A focus on eliminating severe resonant modes and establishing the low-frequency response of the room, and much more...

From the March/April 1977 issue of the late, great Recording Engineer/Producer (RE/P) magazine, the principals of Abadon/Sun Studio, which was located in San Antonio, TX, look at the practical and technical sides of studio design.

We at Abadon/Sun decided to write this article because we felt a large number of small studio owners required more information to properly design and build their first studio.

What we’ve tried to do is to simplify things as much as possible and provide the builder with the design fundamentals.

Since most small control rooms are rectangular in shape we’ll detail the design considerations for a room of that shape. Our primary goal is to eliminate severe resonant modes in the room and establish the low-frequency response of the room through the proper selection of room dimensions.

Resonant Frequencies

A room with parallel surfaces and no acoustic treatment will exhibit resonant modes between opposite surfaces. That is, we will have resonances created between the two side walls, the front and rear walls and the floor and ceiling surfaces.

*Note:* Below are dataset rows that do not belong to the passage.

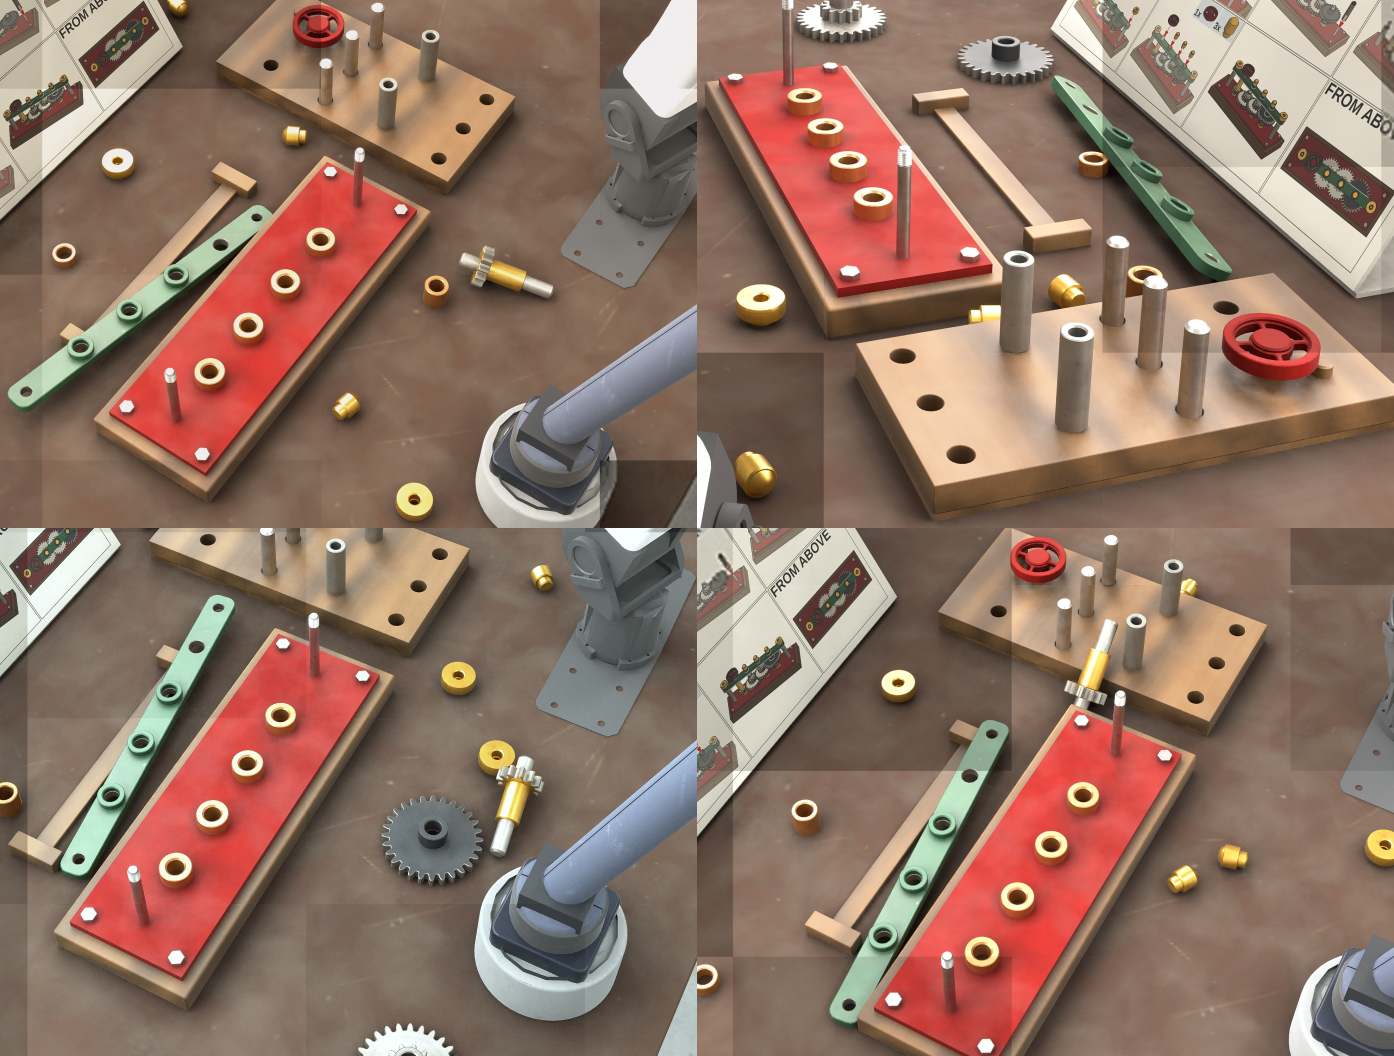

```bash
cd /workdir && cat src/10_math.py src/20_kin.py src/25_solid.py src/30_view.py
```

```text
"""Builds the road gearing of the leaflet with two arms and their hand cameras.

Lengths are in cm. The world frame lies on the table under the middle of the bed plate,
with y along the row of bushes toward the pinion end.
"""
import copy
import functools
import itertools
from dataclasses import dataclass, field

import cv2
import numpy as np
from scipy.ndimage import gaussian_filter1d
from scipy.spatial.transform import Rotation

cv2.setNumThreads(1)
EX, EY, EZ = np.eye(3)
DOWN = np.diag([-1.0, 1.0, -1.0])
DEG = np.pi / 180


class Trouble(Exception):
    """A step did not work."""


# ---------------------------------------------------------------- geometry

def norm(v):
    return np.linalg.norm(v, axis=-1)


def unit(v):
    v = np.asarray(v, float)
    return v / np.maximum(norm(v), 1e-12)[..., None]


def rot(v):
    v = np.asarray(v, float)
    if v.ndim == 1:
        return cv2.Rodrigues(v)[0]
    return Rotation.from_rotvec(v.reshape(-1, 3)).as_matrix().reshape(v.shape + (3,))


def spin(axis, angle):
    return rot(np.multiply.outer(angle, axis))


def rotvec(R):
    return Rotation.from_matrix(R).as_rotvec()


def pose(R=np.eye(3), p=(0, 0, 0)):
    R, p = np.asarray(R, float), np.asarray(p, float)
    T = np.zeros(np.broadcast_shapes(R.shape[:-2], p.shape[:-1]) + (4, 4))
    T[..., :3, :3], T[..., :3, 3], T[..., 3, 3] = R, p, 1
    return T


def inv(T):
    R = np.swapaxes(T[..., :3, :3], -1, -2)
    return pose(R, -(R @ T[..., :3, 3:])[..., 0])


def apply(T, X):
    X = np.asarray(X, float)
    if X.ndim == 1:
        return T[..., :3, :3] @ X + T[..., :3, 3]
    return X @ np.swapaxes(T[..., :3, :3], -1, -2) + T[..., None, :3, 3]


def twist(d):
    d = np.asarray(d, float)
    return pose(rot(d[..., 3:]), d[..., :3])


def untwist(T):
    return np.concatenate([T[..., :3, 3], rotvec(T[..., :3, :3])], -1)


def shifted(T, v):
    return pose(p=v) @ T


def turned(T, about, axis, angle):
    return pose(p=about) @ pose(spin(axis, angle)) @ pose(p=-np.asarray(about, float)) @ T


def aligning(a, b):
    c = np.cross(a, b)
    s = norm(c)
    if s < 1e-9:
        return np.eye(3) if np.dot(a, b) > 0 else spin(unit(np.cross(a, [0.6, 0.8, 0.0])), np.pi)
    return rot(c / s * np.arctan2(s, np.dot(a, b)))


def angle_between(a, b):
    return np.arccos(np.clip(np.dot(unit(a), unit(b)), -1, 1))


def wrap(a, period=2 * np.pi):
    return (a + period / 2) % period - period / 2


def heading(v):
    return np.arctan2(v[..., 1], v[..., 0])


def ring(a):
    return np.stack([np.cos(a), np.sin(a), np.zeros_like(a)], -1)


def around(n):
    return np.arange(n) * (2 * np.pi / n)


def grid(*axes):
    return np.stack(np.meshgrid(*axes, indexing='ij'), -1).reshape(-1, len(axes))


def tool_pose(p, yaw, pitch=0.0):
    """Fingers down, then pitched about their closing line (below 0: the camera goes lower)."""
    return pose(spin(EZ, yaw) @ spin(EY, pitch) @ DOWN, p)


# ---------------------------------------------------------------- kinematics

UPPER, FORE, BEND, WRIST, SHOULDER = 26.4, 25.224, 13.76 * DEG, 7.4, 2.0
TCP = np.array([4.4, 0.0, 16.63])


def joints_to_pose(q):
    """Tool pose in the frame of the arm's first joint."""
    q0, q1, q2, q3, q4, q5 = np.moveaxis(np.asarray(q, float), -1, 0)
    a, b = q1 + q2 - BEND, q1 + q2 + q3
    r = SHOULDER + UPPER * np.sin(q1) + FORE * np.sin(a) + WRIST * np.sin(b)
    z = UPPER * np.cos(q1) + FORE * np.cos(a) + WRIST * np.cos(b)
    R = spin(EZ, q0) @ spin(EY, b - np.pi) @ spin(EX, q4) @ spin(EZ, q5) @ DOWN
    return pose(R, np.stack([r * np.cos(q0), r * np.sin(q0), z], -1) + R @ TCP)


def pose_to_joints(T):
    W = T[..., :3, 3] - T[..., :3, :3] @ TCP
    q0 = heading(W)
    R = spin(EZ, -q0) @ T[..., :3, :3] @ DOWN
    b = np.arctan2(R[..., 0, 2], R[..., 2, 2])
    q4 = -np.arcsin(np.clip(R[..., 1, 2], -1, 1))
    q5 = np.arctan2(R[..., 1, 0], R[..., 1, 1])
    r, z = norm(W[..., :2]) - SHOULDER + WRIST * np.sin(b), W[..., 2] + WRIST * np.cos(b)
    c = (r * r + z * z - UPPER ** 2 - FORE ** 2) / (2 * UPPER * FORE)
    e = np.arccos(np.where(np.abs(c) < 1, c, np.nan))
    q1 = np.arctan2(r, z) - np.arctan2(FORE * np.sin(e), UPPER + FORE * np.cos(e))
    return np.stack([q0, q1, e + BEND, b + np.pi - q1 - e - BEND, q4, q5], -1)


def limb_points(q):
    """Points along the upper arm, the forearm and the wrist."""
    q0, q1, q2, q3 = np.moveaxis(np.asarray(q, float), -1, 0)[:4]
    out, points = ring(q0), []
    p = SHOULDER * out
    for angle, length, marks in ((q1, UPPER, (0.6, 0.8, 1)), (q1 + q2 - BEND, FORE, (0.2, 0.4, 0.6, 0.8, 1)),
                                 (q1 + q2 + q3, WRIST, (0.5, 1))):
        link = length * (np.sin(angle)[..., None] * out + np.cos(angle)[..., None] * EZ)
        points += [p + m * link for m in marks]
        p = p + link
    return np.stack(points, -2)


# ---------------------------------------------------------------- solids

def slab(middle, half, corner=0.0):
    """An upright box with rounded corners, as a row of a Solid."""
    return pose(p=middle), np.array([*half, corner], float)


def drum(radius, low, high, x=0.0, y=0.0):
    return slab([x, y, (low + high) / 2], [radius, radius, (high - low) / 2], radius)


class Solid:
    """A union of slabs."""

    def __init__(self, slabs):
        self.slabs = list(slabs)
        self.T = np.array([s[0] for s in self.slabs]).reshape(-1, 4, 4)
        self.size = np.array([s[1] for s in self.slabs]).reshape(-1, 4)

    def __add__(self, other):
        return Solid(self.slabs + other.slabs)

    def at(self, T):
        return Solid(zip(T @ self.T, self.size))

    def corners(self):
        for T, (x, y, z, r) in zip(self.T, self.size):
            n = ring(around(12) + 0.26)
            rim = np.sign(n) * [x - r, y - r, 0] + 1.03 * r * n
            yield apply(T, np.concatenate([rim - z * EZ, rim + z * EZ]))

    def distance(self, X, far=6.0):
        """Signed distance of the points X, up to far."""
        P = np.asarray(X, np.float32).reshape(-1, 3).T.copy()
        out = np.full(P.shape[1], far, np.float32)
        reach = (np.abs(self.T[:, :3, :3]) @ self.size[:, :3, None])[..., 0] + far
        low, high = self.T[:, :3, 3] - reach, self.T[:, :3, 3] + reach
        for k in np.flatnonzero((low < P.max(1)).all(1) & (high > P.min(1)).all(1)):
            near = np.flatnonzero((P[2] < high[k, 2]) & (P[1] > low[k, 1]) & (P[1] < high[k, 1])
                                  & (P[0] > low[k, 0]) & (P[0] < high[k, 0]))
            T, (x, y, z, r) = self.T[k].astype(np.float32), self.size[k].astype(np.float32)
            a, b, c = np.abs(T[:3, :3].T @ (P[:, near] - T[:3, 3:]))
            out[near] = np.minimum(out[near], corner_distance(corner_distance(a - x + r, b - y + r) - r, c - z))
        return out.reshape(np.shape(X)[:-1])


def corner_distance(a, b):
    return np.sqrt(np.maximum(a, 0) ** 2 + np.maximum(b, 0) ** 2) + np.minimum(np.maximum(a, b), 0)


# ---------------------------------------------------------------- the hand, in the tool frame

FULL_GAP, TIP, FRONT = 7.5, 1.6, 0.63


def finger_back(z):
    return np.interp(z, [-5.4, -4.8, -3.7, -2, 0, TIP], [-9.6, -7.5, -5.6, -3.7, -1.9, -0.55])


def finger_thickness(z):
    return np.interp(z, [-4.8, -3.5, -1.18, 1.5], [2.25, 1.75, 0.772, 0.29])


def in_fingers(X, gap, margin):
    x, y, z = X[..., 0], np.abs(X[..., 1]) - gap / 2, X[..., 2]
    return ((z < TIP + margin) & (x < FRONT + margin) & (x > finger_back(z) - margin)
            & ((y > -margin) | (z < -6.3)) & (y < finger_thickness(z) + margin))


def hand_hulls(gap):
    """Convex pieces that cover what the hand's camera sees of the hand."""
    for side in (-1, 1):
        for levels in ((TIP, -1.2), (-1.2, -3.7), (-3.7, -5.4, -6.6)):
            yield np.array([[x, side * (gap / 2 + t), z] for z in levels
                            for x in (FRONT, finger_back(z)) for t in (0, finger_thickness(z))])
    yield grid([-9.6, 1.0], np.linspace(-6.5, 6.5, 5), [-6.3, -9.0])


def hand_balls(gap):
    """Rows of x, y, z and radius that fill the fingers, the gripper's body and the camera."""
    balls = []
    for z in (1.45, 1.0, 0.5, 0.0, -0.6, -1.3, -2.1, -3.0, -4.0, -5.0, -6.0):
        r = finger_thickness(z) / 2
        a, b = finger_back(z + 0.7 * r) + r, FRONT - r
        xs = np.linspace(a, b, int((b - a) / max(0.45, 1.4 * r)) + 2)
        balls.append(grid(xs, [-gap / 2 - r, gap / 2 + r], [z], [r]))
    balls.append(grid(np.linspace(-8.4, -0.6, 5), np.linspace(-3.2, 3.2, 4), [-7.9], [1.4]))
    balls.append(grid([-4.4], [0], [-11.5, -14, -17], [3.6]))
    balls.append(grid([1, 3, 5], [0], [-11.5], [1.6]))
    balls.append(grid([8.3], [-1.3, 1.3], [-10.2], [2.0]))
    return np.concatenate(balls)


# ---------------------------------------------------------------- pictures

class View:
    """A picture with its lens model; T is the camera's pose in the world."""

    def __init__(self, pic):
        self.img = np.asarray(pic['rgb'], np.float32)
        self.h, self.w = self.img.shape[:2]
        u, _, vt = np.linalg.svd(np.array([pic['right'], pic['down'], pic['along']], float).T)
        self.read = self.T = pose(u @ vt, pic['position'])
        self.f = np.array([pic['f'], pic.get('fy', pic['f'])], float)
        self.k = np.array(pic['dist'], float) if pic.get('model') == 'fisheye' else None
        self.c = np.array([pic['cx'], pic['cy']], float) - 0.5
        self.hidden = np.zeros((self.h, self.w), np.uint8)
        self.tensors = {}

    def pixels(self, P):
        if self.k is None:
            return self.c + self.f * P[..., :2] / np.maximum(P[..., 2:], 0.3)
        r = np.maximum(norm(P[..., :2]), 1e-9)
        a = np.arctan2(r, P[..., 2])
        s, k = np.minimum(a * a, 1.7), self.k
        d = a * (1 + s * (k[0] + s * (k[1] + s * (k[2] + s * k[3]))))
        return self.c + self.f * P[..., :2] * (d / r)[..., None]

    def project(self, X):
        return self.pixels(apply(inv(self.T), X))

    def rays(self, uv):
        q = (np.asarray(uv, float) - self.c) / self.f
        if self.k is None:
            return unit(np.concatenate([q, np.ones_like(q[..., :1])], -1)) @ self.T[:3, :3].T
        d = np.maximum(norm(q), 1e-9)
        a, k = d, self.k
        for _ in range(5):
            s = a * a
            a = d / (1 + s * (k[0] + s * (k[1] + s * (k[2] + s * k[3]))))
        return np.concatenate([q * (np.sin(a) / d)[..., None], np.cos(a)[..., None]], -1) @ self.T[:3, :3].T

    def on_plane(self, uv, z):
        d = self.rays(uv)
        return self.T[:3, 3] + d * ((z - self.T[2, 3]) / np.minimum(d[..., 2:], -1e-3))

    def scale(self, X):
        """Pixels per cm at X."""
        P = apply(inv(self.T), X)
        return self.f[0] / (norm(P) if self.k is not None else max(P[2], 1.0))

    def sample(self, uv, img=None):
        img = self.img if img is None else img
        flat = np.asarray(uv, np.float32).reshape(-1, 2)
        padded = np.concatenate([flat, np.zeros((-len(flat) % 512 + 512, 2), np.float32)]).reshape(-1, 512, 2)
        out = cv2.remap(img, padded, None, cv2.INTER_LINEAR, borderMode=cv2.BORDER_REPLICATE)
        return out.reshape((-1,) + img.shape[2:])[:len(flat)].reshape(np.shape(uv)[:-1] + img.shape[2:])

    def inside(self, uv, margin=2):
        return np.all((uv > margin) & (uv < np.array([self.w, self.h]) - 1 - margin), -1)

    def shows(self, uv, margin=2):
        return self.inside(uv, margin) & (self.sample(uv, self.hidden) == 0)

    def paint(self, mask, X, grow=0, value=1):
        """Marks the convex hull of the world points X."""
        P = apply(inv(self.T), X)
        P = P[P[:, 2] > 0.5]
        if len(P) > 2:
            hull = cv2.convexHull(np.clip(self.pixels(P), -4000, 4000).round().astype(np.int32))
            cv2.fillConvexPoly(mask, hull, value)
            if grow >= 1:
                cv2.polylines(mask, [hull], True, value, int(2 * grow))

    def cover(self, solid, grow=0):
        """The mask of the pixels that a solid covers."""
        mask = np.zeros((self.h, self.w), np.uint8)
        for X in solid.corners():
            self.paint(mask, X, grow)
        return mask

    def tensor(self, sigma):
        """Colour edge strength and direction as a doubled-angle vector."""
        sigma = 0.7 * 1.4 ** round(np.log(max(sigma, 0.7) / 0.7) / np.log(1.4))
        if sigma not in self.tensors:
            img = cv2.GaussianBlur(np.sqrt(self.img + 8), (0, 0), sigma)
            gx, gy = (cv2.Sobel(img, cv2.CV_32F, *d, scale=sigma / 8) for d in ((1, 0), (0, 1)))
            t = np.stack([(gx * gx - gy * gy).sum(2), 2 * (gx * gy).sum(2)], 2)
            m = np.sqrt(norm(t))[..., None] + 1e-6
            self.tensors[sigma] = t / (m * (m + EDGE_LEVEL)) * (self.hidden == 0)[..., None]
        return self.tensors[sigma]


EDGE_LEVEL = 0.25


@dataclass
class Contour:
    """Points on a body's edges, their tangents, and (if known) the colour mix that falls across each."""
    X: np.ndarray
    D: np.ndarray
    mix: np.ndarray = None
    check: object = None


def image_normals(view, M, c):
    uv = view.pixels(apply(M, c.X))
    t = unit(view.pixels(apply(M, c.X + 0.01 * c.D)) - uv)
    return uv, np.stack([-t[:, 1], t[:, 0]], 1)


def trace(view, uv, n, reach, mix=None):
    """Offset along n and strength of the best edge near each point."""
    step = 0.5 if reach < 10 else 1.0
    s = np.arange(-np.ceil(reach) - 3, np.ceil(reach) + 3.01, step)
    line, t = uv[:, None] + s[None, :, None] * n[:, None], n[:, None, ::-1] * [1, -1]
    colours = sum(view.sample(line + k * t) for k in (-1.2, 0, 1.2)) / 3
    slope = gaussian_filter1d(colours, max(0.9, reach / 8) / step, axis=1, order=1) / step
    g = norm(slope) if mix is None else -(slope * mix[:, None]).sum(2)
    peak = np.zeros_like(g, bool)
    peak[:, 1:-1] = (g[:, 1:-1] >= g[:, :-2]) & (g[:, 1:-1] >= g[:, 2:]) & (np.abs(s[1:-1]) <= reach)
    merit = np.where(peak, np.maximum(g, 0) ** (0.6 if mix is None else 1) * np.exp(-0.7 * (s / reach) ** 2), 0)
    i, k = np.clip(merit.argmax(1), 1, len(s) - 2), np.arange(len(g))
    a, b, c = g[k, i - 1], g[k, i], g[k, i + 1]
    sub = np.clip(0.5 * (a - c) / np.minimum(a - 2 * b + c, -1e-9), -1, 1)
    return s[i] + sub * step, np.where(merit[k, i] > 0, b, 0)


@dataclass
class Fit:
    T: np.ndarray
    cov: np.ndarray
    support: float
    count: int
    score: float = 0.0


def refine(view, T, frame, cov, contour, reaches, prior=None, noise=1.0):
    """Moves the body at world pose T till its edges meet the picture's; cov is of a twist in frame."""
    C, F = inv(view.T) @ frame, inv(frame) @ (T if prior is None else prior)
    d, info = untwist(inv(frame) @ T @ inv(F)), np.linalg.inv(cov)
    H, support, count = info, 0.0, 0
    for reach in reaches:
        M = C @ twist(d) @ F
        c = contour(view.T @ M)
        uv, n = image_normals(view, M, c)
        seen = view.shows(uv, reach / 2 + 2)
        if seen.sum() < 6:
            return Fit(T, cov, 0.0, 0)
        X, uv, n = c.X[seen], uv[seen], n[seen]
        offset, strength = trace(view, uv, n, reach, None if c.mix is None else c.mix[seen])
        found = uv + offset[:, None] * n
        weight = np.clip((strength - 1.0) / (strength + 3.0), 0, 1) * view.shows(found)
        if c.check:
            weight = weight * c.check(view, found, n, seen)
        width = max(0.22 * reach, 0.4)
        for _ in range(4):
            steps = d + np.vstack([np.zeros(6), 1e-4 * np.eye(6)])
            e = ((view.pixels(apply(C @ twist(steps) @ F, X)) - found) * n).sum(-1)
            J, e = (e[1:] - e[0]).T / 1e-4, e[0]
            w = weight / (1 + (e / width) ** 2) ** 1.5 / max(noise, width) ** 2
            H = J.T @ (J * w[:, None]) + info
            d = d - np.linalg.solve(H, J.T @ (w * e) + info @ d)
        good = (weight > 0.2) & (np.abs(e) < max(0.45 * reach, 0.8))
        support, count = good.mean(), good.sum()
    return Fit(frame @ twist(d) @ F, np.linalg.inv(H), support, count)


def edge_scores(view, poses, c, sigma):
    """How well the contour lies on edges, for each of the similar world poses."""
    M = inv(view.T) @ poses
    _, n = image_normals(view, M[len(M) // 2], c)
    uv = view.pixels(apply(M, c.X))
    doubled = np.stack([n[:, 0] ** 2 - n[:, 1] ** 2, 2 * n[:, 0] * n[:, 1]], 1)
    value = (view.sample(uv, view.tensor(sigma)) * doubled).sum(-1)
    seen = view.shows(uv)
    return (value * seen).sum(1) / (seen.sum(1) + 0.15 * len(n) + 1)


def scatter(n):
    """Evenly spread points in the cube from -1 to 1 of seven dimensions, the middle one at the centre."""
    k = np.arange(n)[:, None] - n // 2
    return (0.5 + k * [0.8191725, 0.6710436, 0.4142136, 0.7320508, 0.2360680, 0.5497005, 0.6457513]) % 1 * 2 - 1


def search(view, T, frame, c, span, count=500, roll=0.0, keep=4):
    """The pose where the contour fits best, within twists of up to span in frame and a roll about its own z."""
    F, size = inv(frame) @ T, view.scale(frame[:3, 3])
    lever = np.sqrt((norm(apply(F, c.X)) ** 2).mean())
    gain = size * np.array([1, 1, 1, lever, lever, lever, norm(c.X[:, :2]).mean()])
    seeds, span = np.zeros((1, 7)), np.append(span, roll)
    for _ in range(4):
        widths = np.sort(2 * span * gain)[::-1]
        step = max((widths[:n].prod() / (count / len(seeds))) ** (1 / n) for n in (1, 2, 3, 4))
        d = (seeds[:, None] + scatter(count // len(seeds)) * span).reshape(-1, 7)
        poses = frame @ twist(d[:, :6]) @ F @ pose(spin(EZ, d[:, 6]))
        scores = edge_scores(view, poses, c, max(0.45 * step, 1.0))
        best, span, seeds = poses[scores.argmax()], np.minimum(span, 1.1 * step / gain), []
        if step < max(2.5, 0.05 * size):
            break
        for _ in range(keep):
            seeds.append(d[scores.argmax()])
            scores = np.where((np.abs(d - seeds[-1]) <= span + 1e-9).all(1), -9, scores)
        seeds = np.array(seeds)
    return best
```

When selecting the various room dimensions the objective is to avoid common resonances between any of the room modes to avoid build-up of sound at the resonant frequencies (Figure 1). If a common resonance is present, it will probably result in an increase in volume of that one frequency producing a very boomy sound (for low-frequency resonances). Since the low frequencies are the main source of difficulty in room design (and are the hardest to correct) this article will concentrate on them.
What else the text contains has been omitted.